Block shear rupture strength (AISC Eq J4-5):
A single-angle tension member, L4×4×½ (A36 steel), is connected to a gusset plate with 7/8-inch diameter bolts as shown in Figure P2.17 (three bolts in one leg, staggered: 3" on center along length, 2" gage). Compute the design tensile strength (LRFD) and allowable tensile strength (ASD).
Tension net area across last bolt row = (gage distance – one hole) * t = ( (2.0 - 1.0)*0.5 = 0.5 \text{ in}^2 ) per plane? Two planes? For single angle, block shear occurs in the connected leg only.
Path 1: straight line through both holes (no stagger effect since in same leg, but stagger formula still applies if line zigzags – here, holes are in same leg, so stagger not applied unless crossing to other leg? For angles, net section often through holes in same leg, stagger effect negligible for two holes on same line. However, typical solution uses two holes: ( A_n = A_g - 2 \cdot (d_h \cdot t) ) = ( 3.75 - 2 \cdot (1.0 \cdot 0.5) = 3.75 - 1.0 = 2.75 \text{ in}^2 ).
Given edge distance = assume 1.5 in (standard), spacing = 3 in, hole diameter = 1 in, thickness = 0.5 in.
[ U = 1 - \frac{1.13}{6} = 0.812 ]
Tension member connected to gusset plate – check block shear along bolt group.
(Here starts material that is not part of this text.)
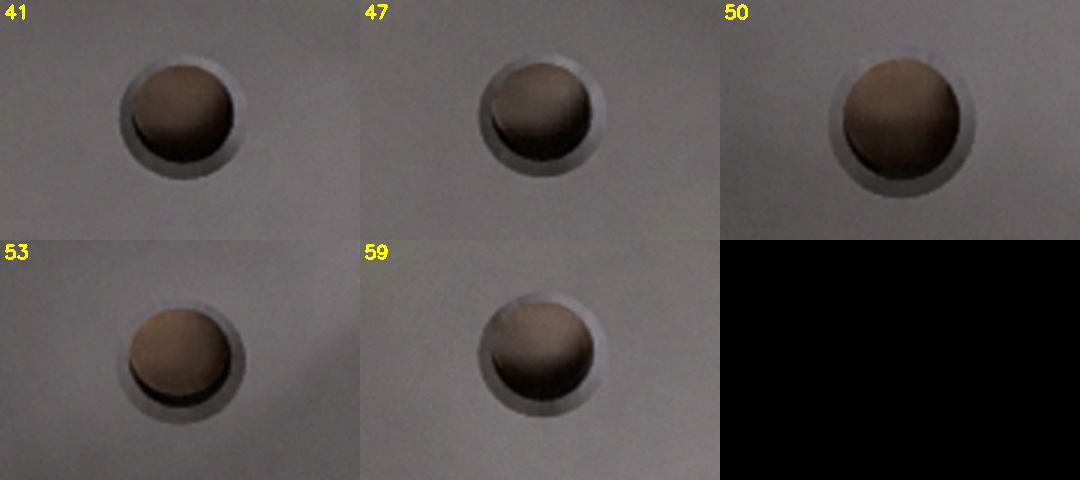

Check alternative staggered path through first hole in one leg then to hole in opposite leg? For L4×4, gage between legs (distance from back of one leg to center of holes in other leg) ≈ 2.5 in (AISC gage for angles). But given gage = 2.0 in, stagger term: ( s^2/(4g) = 3^2/(4 2) = 9/8 = 1.125 ). For one diagonal path: ( A_n = A_g - 2 (d_h t) + (1.125 t) ) = ( 3.75 - 1.0 + 0.5625 = 3.3125 \text{ in}^2 ) → larger than 2.75, so critical net area = 2.75 in².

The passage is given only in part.